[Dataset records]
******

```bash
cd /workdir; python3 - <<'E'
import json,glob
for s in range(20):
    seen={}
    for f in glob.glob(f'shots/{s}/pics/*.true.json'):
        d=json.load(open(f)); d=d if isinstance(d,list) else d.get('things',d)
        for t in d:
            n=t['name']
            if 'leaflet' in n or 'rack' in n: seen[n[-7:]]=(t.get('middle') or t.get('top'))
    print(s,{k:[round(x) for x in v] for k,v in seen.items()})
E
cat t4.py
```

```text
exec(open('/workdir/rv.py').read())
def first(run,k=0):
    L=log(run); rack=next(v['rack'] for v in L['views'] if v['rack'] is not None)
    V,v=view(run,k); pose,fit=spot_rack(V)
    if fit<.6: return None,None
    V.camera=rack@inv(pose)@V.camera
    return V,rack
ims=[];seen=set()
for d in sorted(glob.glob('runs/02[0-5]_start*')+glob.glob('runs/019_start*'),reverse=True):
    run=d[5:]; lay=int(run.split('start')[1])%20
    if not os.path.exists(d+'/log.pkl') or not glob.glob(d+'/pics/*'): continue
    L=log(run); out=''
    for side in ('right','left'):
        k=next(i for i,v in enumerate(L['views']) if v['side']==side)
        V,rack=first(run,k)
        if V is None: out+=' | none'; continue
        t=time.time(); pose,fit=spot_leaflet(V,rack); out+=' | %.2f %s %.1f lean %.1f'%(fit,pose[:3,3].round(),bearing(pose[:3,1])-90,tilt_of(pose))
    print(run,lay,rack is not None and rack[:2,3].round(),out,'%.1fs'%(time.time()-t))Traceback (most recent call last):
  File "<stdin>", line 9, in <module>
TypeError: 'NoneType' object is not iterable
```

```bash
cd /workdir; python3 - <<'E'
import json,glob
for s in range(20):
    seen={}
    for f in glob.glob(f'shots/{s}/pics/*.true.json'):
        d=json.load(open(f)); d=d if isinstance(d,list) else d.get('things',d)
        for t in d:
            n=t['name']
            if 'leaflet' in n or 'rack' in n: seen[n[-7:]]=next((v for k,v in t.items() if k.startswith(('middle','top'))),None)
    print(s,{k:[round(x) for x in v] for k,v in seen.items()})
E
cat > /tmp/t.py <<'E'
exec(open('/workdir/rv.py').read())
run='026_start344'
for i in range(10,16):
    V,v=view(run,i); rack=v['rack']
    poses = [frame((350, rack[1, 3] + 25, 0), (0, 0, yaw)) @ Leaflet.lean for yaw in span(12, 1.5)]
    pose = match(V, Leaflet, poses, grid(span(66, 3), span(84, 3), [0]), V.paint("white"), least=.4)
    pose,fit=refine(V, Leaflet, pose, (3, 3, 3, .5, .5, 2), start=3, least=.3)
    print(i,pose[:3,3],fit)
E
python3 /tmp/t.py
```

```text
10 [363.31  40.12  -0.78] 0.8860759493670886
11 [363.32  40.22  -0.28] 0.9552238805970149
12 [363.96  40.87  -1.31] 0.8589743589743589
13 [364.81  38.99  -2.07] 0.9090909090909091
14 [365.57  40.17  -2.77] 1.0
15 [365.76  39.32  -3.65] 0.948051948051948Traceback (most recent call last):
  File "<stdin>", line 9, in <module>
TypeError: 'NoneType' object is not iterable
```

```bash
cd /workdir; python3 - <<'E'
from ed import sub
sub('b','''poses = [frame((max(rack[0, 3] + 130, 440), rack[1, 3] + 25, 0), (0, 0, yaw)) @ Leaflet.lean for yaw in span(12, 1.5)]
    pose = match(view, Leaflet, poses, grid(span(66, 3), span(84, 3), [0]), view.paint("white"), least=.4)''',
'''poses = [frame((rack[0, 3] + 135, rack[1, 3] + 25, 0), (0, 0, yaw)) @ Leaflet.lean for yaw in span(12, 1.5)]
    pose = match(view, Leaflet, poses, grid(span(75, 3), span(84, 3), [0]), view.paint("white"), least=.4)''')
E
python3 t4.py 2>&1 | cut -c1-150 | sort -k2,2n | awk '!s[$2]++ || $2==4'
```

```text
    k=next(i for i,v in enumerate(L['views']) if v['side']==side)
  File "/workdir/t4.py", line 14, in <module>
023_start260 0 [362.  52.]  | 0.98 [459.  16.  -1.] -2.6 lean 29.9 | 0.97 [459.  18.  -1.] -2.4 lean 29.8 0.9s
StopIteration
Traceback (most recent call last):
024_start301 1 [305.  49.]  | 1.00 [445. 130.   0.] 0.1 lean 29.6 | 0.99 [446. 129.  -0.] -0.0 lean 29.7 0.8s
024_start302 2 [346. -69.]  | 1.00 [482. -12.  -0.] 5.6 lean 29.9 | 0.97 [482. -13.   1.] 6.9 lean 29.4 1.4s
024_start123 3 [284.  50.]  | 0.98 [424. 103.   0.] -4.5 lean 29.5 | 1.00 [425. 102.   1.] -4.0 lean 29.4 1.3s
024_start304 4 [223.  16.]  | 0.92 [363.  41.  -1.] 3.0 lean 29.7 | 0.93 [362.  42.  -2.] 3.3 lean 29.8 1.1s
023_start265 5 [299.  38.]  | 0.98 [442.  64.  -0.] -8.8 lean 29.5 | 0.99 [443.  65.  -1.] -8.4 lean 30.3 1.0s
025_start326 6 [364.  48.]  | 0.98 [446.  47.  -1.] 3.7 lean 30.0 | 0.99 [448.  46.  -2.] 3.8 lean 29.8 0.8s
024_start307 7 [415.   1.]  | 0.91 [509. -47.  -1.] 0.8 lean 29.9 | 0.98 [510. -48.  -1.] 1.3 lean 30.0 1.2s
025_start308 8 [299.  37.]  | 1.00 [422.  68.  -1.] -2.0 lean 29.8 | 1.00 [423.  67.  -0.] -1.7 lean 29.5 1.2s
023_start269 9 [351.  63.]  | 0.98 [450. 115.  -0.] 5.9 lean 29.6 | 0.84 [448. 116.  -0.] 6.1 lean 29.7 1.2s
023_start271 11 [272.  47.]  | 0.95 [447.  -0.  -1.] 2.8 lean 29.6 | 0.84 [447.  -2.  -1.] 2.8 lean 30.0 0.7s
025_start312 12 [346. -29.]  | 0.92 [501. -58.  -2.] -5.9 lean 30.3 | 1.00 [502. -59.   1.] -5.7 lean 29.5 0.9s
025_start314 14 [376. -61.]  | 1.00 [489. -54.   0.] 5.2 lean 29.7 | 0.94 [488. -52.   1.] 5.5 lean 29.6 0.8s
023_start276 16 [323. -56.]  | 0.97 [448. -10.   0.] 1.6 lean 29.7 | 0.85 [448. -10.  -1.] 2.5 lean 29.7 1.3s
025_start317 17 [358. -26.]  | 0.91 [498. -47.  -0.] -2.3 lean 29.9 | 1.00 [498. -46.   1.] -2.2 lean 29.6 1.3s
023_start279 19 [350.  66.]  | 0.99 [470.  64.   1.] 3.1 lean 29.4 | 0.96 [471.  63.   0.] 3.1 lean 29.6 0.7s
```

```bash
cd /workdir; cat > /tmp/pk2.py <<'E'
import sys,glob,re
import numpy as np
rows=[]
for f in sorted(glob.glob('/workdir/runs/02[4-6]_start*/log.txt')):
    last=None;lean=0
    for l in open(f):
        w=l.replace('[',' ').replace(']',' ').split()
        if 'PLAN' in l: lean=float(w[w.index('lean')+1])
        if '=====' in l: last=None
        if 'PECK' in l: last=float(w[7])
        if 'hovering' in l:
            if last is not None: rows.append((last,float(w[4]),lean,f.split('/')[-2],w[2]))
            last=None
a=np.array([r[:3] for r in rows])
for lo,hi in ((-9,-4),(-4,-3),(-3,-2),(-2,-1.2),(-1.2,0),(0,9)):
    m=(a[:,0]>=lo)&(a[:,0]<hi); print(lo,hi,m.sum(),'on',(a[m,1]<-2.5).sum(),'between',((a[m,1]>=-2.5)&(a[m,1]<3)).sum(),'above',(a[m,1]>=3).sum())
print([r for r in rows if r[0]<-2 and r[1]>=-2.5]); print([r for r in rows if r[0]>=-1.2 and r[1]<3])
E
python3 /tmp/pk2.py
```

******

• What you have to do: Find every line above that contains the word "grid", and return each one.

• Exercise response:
    pose = match(V, Leaflet, poses, grid(span(66, 3), span(84, 3), [0]), V.paint("white"), least=.4)
    pose = match(view, Leaflet, poses, grid(span(66, 3), span(84, 3), [0]), view.paint("white"), least=.4)''',
    pose = match(view, Leaflet, poses, grid(span(75, 3), span(84, 3), [0]), view.paint("white"), least=.4)''')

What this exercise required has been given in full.